Je ne dirais pas la peur, mais parfois le dégoût. Quand pour certains matchs il y a plus de flics que de supporters autour du stade, tu te dis que ce n’est pas possible. Moi, je veux bien me branler sur le côté ultra et tout ça, je trouve ça cool, mais à un moment quand ça dépasse les bornes, ce n’est plus marrant. Et puis les mecs se tapaient entre supporters du même club. C’est quand même costaud. Il y a un bar à côté du stade, qui s’appelle les Princes, aujourd’hui c’est un truc un peu branchouille, mais jusqu’en 2004, c’était un énorme repère de fafs. Les mecs s’appelaient alors la légion celte de Boulogne, et c’étaient des tarés. Ce sont les mêmes mecs qui tabassent le flic lors de PSG-Caen. Les mecs claquaient des chants nazis devant le bar, sans complexe. Il n’y avait aucun problème. Après, bien entendu, il ne faut pas retenir que ça, il y avait également de magnifiques ambiances de stade.
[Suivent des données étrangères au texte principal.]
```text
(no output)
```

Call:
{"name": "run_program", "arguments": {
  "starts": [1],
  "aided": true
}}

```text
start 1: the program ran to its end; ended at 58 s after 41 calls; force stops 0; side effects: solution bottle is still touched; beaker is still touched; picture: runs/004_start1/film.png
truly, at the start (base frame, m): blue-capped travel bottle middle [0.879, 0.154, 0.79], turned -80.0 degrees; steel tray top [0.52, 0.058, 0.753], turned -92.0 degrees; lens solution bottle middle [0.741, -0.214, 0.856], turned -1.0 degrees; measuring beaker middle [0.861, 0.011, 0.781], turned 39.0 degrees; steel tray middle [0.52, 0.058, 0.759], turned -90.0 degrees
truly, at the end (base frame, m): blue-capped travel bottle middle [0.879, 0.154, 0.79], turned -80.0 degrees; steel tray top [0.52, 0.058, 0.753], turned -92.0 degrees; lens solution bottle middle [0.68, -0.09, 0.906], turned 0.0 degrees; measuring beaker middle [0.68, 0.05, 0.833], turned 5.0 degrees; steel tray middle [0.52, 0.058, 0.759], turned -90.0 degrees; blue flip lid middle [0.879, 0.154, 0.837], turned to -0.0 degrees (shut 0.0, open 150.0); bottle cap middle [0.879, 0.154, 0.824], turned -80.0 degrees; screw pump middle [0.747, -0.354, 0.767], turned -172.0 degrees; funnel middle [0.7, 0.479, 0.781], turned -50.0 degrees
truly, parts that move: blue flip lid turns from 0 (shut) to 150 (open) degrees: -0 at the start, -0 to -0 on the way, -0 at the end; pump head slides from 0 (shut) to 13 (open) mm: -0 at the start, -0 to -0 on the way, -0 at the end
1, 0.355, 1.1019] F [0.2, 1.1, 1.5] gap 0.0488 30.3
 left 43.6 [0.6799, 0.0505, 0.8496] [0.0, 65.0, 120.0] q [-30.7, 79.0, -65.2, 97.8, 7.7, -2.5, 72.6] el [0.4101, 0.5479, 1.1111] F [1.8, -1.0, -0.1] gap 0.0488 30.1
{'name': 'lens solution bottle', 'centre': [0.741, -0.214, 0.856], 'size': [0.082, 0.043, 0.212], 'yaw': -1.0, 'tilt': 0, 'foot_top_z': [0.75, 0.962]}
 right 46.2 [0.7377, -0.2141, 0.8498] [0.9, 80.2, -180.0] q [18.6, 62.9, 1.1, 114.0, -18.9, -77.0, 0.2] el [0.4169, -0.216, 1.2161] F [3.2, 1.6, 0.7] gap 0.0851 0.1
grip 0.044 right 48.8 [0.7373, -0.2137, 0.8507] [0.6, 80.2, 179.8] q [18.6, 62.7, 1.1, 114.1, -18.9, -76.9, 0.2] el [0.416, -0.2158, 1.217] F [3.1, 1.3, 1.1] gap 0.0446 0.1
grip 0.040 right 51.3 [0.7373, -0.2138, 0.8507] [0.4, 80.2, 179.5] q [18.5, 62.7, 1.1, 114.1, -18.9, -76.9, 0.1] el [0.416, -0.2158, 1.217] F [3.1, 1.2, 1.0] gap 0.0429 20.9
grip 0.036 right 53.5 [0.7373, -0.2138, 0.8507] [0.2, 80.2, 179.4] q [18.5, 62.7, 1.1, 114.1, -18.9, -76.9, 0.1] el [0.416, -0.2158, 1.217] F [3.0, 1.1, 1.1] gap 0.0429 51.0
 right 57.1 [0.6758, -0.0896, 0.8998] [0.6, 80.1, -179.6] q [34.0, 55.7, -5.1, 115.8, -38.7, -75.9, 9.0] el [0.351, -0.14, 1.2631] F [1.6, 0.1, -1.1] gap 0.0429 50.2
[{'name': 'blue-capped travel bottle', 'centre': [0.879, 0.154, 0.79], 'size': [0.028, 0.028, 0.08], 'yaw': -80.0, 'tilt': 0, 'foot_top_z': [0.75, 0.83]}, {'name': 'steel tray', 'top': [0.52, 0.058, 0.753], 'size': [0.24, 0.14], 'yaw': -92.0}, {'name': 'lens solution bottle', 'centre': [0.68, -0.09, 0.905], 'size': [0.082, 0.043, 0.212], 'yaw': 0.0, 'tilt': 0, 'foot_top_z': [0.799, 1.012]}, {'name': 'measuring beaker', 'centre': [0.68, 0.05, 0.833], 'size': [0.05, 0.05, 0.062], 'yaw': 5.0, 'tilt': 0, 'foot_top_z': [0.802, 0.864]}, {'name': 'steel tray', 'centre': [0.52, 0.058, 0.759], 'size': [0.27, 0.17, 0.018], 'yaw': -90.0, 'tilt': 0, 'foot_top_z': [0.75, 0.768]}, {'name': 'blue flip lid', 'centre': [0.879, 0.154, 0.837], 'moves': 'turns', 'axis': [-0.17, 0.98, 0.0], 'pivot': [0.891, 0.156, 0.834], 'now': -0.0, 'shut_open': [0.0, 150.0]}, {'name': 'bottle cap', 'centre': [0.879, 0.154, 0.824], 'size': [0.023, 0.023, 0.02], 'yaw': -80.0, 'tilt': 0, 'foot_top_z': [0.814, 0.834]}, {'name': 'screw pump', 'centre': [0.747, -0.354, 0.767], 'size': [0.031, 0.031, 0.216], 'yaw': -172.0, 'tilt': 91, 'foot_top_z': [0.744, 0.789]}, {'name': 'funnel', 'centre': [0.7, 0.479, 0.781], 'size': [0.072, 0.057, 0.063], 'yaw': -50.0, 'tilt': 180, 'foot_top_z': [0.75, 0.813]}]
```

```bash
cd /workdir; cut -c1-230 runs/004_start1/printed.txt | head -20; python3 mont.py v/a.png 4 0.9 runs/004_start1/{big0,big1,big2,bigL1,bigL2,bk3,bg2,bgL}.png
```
Mais ce qui est con, c’est que l’ambiance dans le stade aurait pu exister sans tous ces débordements à côté, ça ne devrait pas être indissociable.
C’est vrai que l’ambiance du Parc a pris un sacré coup…Bah bien sûr, c’est évident. Tout le monde s’accorde pour dire que c’est moins bien. C’est ce qui est triste, qu’on ait du en arriver là. Mais il faut bien avoir conscience que les mecs ont reçu des tas d’avertissements, sauf qu’ils n’en avaient rien à foutre. Chaque ultimatum qui était donné ne servait strictement rien. Qu’est-ce que tu veux faire ? Et puis tu ne peux pas dire que d’un coup, parce qu’il n’y a plus d’ultras, que ça ne vaut plus rien. Le foot ce n’est pas que ça. Le foot ça a cent vingt ans, je ne pense pas que le mouvement ultra soit aussi vieux. Le plus drôle, c’est quand tu vois des mecs comme Lorant Deutsch qui te disent : « Je ne vais plus au Parc parce qu’il n’y a plus d’ambiance. » Mais mets la l’ambiance, mec ! Vas y gueule ! Tu veux de l’ambiance mais il faut que ce soit les autres qui la mettent pour toi. Quand un ultra me dit ça, là je respecte, ok, le mec est dans son droit, mais le mec qui est en tribunes présidentielles et qui te dit ça…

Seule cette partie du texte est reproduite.